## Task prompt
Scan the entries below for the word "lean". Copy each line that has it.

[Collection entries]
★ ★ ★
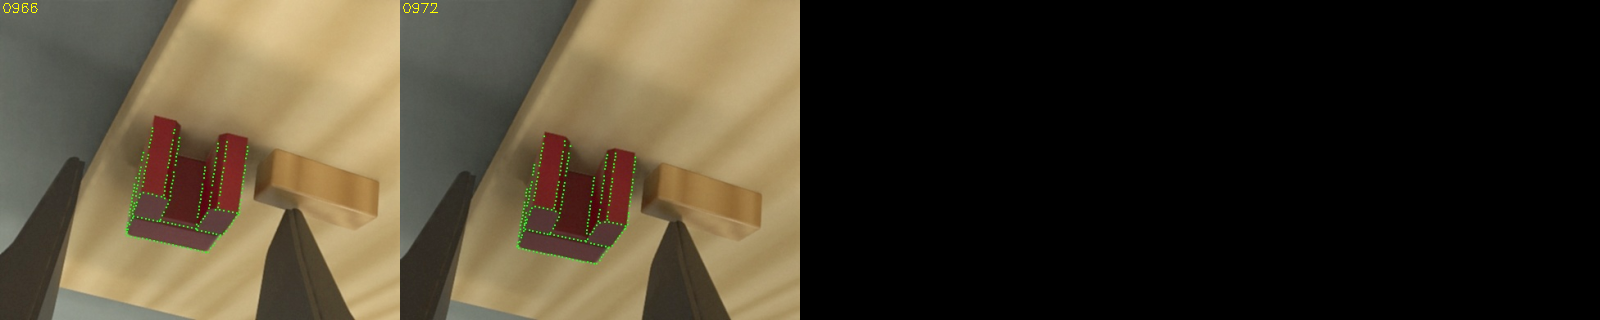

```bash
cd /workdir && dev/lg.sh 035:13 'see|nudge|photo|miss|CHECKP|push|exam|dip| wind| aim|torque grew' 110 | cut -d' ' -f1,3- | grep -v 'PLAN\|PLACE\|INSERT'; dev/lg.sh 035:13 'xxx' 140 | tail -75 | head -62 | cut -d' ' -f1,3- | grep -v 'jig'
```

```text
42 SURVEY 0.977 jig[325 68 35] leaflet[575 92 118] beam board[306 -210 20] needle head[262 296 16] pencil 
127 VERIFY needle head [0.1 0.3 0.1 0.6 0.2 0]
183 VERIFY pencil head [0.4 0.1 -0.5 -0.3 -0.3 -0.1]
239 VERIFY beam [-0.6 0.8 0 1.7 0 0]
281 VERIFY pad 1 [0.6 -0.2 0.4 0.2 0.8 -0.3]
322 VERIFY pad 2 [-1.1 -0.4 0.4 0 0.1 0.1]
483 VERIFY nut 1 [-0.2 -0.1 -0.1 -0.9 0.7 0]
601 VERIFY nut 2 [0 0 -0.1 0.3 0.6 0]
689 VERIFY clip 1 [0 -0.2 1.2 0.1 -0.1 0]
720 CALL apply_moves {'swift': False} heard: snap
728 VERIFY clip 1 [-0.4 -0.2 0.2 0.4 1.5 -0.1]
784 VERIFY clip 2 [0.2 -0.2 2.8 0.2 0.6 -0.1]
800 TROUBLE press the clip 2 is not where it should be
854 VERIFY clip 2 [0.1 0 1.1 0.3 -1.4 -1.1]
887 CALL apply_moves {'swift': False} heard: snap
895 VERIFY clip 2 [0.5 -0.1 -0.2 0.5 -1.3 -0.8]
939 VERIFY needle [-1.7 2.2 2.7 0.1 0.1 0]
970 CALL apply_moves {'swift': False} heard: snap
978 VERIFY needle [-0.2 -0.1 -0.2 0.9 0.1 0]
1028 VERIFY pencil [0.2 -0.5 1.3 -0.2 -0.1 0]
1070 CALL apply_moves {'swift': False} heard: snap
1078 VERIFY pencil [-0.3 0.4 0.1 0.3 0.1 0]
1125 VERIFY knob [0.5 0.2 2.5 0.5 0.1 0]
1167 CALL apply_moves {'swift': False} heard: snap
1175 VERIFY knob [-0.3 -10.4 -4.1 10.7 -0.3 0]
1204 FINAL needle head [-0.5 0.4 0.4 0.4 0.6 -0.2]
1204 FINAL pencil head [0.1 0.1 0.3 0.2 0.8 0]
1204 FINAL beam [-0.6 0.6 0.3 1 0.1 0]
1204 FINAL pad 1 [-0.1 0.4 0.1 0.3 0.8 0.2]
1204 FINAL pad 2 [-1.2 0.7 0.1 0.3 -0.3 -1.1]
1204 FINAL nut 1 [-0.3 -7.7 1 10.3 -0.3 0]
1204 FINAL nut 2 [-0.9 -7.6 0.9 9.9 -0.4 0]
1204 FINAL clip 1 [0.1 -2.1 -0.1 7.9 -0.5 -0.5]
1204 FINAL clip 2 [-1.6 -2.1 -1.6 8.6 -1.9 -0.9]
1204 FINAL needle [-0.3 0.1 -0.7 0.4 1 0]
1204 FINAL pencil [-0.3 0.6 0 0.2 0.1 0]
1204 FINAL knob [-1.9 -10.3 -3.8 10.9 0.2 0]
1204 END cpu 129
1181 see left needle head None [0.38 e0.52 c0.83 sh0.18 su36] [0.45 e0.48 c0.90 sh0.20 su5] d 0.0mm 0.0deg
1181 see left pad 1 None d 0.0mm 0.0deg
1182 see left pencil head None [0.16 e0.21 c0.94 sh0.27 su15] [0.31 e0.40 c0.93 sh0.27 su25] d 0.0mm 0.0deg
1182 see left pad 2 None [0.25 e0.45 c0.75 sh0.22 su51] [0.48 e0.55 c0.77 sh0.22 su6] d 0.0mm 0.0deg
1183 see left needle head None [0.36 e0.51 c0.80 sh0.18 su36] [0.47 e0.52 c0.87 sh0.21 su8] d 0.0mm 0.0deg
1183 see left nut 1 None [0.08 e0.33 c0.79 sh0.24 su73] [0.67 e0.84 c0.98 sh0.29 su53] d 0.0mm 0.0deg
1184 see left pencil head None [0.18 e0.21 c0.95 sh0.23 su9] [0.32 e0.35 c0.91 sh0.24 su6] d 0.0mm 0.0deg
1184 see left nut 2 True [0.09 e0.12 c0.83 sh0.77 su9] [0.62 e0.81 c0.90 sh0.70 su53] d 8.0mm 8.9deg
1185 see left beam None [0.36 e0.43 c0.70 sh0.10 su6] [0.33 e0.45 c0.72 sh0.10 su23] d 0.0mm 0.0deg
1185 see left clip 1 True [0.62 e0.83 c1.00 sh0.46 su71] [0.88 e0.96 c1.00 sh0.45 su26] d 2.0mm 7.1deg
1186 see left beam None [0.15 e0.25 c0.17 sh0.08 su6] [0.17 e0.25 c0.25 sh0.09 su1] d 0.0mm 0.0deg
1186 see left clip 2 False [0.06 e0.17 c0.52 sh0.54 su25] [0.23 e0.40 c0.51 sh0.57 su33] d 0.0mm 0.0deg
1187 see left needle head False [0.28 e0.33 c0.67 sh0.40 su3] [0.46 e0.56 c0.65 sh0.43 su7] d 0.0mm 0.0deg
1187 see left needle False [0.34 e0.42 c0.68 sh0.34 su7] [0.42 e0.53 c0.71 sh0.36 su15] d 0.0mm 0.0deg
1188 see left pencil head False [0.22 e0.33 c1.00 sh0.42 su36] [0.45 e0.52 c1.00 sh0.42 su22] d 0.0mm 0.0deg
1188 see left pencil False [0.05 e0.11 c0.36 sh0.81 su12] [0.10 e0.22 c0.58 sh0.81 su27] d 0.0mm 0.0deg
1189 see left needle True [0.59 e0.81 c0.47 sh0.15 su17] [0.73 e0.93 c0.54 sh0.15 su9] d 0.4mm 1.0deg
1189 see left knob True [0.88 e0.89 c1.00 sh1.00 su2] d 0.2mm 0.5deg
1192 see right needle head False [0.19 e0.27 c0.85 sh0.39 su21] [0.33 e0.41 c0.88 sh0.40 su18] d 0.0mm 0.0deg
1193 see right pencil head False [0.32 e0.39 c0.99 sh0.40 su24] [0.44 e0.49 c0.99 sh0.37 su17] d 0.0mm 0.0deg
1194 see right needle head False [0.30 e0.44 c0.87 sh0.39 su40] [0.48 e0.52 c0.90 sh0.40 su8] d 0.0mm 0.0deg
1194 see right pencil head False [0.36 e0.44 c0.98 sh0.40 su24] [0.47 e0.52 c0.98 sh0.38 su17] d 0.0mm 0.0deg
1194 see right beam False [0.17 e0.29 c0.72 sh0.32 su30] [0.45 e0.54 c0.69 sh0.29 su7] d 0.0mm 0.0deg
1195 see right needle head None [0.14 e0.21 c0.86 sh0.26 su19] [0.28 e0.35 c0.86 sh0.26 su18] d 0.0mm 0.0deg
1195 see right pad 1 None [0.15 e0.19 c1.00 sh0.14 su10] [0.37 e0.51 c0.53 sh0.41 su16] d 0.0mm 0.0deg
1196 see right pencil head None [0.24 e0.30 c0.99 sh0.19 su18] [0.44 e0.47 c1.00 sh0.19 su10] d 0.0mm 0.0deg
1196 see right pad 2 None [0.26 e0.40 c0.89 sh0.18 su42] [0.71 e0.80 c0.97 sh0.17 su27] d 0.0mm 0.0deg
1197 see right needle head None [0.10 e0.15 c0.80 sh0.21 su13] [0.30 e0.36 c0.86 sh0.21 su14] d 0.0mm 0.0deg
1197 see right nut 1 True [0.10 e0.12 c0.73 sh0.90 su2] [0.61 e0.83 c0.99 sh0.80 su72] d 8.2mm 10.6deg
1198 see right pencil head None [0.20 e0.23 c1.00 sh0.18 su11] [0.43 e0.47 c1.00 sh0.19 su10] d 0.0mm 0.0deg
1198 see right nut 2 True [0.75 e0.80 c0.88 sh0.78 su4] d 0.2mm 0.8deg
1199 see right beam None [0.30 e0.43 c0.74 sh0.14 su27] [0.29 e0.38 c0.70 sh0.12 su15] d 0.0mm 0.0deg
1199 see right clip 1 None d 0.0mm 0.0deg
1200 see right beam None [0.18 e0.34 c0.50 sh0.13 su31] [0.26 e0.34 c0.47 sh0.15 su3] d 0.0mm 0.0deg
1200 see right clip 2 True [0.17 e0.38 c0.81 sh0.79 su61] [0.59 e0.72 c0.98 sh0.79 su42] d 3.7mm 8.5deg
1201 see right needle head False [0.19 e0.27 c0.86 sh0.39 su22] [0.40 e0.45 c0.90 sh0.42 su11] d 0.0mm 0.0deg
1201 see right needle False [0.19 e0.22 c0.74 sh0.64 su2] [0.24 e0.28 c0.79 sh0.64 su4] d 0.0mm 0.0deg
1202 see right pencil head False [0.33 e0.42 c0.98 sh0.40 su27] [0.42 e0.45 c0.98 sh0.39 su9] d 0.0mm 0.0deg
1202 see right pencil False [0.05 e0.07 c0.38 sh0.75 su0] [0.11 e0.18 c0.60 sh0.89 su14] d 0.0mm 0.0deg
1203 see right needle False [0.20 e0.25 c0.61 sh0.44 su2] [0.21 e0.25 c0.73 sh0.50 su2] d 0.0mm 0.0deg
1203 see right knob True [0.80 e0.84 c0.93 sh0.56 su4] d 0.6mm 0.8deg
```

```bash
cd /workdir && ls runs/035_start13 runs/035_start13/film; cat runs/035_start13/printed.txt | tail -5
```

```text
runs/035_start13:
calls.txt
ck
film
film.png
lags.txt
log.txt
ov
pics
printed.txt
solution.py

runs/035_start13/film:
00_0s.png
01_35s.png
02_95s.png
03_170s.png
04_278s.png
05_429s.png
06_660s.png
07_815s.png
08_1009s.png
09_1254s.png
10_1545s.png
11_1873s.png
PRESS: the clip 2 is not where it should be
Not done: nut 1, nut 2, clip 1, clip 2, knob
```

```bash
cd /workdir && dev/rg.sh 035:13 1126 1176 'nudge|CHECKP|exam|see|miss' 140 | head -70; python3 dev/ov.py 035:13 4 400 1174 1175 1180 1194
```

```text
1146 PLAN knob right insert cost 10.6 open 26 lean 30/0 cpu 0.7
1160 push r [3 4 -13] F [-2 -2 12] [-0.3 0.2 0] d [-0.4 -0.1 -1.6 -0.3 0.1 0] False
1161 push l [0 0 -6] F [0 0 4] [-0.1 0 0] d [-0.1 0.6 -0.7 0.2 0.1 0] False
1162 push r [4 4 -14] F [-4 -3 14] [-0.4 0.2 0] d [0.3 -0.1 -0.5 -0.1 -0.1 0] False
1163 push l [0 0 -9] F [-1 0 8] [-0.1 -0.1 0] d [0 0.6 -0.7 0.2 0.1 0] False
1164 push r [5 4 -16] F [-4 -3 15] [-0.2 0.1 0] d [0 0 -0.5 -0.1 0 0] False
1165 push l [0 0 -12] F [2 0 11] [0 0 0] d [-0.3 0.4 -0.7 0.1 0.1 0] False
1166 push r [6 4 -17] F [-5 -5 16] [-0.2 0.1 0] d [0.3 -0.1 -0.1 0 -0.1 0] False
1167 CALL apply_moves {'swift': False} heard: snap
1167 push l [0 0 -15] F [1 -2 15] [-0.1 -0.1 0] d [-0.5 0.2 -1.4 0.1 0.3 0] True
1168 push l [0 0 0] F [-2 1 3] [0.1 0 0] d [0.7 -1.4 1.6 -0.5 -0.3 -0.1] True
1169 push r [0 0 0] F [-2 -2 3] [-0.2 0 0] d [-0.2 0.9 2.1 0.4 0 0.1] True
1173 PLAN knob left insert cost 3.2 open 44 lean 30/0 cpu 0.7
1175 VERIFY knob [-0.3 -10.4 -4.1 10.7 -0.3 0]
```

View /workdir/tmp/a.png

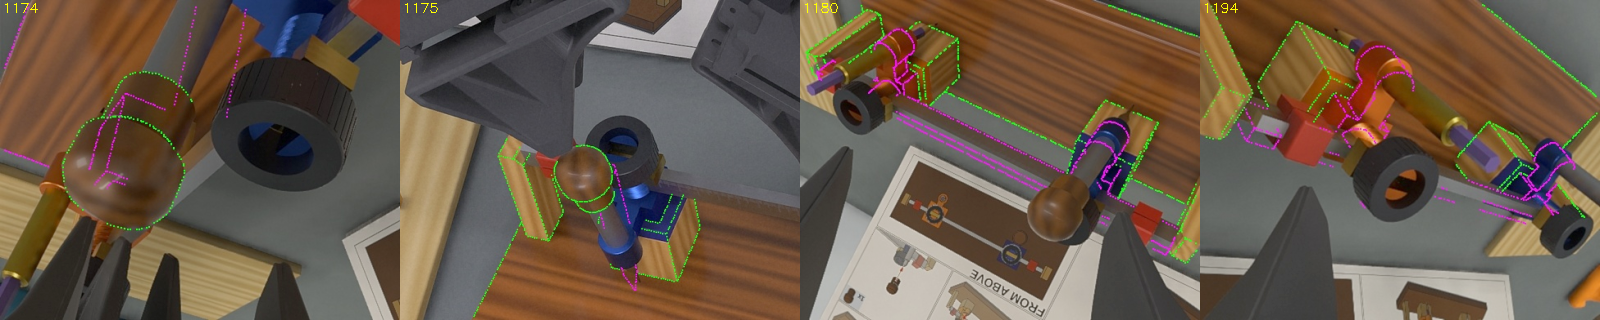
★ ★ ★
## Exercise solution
1146 PLAN knob right insert cost 10.6 open 26 lean 30/0 cpu 0.7
1173 PLAN knob left insert cost 3.2 open 44 lean 30/0 cpu 0.7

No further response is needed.